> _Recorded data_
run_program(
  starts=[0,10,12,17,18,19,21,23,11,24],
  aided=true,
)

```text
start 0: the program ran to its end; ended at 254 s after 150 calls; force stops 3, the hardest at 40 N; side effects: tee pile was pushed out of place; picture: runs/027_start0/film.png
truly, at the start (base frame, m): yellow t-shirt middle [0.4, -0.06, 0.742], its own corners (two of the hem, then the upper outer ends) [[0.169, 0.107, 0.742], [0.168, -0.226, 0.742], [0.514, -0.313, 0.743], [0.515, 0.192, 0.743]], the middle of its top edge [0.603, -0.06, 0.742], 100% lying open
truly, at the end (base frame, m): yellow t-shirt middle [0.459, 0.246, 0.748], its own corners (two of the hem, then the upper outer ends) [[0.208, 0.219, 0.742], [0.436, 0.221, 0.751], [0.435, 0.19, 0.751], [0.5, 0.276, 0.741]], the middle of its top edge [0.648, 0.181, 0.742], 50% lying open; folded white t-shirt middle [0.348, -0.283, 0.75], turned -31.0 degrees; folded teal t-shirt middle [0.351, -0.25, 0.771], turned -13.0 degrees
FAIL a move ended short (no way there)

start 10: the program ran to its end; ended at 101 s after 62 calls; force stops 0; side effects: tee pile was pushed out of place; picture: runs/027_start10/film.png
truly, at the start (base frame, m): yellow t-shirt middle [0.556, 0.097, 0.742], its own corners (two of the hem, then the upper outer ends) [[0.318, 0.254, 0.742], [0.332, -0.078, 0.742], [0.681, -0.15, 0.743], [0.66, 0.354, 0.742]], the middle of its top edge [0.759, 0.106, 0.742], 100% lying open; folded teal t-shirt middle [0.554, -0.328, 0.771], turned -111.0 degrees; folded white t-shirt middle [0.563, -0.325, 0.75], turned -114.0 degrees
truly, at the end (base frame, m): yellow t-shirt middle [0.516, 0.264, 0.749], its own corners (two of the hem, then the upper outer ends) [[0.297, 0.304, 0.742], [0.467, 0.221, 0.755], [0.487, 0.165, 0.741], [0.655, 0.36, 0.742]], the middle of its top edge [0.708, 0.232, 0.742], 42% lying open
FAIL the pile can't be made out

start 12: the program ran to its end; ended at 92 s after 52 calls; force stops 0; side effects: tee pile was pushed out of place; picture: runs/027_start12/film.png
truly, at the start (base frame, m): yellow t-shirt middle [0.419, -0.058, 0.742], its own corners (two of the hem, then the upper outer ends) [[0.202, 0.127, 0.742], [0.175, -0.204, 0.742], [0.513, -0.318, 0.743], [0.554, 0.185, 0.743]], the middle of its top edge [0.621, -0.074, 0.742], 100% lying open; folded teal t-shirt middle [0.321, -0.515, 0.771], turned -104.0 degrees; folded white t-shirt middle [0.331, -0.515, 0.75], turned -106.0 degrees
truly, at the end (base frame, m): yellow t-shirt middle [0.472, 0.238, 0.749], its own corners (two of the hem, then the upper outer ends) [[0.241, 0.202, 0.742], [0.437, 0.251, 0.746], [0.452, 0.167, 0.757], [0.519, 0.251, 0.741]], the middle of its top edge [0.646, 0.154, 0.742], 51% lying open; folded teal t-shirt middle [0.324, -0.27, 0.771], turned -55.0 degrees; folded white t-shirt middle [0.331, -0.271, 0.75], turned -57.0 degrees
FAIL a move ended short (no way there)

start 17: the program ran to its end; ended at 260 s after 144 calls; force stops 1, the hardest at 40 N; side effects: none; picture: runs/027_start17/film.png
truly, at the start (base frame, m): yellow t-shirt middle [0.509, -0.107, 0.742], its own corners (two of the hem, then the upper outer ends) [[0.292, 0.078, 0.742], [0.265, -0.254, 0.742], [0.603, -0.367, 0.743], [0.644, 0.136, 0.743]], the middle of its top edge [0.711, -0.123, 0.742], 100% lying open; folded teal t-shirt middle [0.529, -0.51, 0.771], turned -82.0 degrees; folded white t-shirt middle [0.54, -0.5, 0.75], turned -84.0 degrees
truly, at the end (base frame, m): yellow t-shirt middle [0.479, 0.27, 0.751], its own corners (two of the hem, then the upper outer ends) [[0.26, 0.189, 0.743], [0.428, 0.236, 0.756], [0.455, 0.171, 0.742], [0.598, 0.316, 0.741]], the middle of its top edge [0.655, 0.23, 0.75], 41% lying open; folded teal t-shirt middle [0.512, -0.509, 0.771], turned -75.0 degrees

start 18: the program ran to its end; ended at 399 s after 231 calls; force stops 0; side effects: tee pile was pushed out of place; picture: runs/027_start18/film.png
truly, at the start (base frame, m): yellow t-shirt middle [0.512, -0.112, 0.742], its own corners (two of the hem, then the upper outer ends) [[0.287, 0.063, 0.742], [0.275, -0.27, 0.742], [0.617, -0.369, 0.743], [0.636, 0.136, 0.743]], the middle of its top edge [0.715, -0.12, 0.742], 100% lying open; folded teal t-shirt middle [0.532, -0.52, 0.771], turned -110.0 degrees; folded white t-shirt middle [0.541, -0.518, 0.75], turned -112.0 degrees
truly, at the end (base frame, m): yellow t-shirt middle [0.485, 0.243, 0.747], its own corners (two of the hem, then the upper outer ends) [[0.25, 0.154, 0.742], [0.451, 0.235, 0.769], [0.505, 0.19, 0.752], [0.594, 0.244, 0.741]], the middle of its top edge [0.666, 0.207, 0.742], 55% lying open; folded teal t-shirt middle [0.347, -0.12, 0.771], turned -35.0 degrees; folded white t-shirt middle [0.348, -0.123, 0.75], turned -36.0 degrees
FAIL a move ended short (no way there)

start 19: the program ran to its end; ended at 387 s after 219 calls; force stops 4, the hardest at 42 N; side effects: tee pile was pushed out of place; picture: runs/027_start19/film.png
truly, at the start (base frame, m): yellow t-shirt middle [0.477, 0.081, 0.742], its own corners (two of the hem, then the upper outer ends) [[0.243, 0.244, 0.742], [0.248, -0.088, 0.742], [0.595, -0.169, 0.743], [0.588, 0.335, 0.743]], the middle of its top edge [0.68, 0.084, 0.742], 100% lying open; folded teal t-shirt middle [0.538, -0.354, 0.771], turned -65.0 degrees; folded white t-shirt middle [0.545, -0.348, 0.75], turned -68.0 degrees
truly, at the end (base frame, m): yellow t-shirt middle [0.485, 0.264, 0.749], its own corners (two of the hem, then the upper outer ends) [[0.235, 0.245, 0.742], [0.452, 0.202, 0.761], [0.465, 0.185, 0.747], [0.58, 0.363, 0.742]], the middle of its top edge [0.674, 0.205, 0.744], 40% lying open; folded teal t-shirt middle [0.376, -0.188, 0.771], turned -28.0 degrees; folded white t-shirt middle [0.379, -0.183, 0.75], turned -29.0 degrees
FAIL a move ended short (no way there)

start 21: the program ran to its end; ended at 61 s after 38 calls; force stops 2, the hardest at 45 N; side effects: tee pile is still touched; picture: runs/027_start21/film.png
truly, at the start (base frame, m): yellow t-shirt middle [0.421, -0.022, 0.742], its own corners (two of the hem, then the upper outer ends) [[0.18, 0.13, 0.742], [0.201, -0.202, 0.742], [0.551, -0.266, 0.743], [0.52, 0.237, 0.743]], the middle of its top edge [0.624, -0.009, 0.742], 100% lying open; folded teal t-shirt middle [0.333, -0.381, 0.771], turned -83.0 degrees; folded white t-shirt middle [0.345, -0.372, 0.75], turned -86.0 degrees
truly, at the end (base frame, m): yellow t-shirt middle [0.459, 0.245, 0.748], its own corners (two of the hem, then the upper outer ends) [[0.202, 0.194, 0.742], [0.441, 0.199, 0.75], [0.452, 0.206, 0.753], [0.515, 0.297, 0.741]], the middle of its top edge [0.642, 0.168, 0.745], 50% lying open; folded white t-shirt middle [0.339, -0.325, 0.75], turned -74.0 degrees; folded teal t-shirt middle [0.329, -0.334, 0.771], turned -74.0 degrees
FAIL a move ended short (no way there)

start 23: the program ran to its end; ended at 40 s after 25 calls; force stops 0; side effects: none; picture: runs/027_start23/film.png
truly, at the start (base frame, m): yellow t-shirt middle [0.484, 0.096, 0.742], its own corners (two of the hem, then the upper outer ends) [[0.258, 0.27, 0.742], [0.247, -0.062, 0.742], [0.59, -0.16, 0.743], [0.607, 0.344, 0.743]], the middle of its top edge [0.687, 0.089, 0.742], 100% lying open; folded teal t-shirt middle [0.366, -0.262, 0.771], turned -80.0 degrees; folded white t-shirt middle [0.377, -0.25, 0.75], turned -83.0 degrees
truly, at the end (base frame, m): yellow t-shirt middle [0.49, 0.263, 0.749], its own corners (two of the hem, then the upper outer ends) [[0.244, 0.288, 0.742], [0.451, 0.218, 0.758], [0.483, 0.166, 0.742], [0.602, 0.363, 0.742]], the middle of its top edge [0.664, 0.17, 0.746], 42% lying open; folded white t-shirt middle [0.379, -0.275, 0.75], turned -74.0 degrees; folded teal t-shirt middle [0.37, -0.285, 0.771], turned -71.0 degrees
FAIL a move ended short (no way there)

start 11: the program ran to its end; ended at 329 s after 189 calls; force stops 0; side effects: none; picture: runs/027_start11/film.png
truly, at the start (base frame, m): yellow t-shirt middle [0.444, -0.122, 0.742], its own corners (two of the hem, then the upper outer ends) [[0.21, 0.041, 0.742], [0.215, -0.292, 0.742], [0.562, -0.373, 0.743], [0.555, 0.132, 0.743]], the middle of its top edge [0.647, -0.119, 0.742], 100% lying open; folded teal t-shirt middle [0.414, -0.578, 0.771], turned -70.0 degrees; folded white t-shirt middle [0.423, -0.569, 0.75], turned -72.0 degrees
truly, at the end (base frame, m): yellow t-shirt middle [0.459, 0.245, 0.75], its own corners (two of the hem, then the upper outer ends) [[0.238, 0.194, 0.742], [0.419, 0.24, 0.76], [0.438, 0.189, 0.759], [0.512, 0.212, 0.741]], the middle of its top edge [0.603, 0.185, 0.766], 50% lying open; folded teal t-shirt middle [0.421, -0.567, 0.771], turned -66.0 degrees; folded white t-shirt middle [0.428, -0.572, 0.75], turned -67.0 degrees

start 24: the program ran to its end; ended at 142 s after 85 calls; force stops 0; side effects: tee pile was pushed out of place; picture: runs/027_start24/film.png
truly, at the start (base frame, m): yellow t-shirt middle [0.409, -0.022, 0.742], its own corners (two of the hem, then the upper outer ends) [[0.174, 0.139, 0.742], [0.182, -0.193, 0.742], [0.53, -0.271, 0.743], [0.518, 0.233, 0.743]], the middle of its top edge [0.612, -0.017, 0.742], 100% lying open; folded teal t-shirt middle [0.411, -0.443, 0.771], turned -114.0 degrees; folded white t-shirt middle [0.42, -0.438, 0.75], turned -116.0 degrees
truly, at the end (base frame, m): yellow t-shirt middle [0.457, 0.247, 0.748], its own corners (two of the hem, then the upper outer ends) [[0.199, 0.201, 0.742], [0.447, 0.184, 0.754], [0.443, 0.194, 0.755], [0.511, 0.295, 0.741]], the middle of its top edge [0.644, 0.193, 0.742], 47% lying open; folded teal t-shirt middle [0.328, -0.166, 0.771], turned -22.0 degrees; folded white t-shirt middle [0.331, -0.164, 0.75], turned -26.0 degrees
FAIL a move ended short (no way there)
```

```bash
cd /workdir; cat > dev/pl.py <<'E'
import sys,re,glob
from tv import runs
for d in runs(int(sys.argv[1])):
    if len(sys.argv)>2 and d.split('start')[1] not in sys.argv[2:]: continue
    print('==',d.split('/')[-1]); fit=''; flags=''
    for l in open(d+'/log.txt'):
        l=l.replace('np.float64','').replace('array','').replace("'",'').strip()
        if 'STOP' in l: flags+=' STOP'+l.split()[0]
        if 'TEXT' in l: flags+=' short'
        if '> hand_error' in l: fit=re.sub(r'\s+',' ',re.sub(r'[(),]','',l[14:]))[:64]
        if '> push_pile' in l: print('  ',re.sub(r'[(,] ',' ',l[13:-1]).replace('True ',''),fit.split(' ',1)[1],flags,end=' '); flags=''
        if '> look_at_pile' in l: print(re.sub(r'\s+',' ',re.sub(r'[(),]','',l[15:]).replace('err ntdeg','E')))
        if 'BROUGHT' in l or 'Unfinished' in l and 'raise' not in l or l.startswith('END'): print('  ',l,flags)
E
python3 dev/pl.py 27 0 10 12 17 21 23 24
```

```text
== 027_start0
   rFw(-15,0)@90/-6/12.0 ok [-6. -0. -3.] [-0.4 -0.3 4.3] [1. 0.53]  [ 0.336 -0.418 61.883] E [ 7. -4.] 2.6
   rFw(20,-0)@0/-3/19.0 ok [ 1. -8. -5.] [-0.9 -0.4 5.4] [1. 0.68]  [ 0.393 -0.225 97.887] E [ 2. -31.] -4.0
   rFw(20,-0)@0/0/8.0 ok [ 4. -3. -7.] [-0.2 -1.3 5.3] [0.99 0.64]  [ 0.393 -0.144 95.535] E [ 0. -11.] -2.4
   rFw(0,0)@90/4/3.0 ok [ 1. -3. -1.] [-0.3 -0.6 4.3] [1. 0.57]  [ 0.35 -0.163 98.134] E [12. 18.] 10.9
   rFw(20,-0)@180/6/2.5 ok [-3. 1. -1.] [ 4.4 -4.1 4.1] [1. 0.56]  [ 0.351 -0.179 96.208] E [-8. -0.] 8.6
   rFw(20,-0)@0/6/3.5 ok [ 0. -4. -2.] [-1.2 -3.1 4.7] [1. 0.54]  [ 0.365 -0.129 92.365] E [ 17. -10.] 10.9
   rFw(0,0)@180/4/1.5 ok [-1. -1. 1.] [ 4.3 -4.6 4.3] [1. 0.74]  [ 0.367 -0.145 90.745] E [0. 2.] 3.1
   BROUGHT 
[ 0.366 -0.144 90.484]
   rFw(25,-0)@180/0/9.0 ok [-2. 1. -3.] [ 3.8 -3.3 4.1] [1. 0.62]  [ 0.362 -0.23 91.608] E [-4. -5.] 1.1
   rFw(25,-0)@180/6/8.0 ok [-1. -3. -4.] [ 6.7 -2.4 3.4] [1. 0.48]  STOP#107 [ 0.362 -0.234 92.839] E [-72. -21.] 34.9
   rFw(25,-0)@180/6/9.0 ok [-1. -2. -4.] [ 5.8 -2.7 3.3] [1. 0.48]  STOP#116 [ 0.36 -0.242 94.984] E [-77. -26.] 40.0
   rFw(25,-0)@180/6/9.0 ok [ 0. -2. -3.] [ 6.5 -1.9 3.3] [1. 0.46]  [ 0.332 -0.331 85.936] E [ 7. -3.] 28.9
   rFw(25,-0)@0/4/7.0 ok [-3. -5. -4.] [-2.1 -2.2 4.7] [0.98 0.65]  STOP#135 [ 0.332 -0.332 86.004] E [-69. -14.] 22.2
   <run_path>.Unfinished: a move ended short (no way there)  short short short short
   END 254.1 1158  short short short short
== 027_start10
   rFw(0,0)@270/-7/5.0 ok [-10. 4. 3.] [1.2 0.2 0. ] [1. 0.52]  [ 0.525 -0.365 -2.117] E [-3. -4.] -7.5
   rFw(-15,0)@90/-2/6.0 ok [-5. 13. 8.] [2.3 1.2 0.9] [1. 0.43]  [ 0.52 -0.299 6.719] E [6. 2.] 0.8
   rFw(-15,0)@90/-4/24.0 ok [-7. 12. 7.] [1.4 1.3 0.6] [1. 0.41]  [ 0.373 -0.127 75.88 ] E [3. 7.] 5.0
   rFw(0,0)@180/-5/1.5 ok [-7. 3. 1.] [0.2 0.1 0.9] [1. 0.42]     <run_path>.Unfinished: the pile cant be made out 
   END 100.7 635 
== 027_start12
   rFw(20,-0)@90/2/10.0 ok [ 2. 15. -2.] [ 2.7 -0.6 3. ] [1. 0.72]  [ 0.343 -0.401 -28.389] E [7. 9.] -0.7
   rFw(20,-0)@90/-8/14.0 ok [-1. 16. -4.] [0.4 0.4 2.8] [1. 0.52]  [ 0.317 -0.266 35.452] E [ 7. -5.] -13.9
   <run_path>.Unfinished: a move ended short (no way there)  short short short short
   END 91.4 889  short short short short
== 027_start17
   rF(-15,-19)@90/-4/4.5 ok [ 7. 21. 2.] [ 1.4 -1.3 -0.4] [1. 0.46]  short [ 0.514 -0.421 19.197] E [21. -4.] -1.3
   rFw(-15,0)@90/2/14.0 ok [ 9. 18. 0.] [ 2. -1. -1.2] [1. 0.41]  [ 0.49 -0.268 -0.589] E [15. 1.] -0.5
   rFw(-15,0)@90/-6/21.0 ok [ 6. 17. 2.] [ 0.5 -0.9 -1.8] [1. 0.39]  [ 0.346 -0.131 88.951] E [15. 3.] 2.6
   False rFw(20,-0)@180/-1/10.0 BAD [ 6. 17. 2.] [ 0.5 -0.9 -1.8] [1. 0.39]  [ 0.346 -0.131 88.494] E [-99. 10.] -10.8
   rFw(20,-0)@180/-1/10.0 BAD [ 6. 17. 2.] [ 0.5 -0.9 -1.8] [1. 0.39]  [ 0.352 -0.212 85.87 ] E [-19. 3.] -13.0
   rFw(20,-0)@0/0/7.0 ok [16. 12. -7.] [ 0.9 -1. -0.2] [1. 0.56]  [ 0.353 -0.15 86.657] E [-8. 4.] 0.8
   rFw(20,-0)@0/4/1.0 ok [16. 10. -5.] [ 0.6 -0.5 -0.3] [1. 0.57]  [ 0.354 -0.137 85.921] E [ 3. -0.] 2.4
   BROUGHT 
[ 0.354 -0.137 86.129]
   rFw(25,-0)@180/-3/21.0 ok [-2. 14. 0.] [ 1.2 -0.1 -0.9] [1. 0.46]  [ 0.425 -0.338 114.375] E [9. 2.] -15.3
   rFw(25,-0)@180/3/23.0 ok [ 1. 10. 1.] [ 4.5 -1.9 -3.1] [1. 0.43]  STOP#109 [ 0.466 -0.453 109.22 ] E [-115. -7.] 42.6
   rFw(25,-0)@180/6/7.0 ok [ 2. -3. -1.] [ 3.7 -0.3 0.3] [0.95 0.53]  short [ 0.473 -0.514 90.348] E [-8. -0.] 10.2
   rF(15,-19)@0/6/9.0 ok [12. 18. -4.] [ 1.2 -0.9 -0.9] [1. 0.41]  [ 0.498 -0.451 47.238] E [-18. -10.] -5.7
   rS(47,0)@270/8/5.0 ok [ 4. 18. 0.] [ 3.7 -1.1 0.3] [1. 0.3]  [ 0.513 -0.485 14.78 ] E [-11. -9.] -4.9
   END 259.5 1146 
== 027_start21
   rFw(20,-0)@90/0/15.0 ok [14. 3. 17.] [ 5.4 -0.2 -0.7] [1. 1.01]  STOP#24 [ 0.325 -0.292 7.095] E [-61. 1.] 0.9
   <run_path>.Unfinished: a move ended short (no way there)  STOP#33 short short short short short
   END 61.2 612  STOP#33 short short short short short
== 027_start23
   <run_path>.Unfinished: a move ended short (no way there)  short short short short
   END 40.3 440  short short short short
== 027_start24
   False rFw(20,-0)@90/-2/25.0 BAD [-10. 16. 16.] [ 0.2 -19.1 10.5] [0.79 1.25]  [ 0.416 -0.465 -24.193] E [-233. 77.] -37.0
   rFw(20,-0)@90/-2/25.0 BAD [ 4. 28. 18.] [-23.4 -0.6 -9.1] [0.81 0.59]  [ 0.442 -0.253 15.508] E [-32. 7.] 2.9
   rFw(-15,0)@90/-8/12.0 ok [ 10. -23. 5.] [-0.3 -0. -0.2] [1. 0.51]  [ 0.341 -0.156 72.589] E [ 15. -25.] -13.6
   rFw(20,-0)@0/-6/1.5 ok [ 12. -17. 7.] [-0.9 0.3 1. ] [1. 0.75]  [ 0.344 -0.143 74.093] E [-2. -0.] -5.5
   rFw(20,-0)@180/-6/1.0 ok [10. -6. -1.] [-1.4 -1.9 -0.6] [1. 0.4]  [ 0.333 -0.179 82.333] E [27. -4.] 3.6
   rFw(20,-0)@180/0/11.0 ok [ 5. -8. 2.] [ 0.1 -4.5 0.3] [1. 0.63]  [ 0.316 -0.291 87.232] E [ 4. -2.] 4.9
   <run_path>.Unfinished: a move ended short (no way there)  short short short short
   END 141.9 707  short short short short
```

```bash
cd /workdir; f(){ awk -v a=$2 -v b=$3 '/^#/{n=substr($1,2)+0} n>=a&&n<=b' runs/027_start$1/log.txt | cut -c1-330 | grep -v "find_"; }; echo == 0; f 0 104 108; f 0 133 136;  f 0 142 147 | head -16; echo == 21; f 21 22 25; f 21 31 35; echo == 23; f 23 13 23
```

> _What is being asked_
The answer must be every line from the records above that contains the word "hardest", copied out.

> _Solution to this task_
start 0: the program ran to its end; ended at 254 s after 150 calls; force stops 3, the hardest at 40 N; side effects: tee pile was pushed out of place; picture: runs/027_start0/film.png
start 17: the program ran to its end; ended at 260 s after 144 calls; force stops 1, the hardest at 40 N; side effects: none; picture: runs/027_start17/film.png
start 19: the program ran to its end; ended at 387 s after 219 calls; force stops 4, the hardest at 42 N; side effects: tee pile was pushed out of place; picture: runs/027_start19/film.png
start 21: the program ran to its end; ended at 61 s after 38 calls; force stops 2, the hardest at 45 N; side effects: tee pile is still touched; picture: runs/027_start21/film.png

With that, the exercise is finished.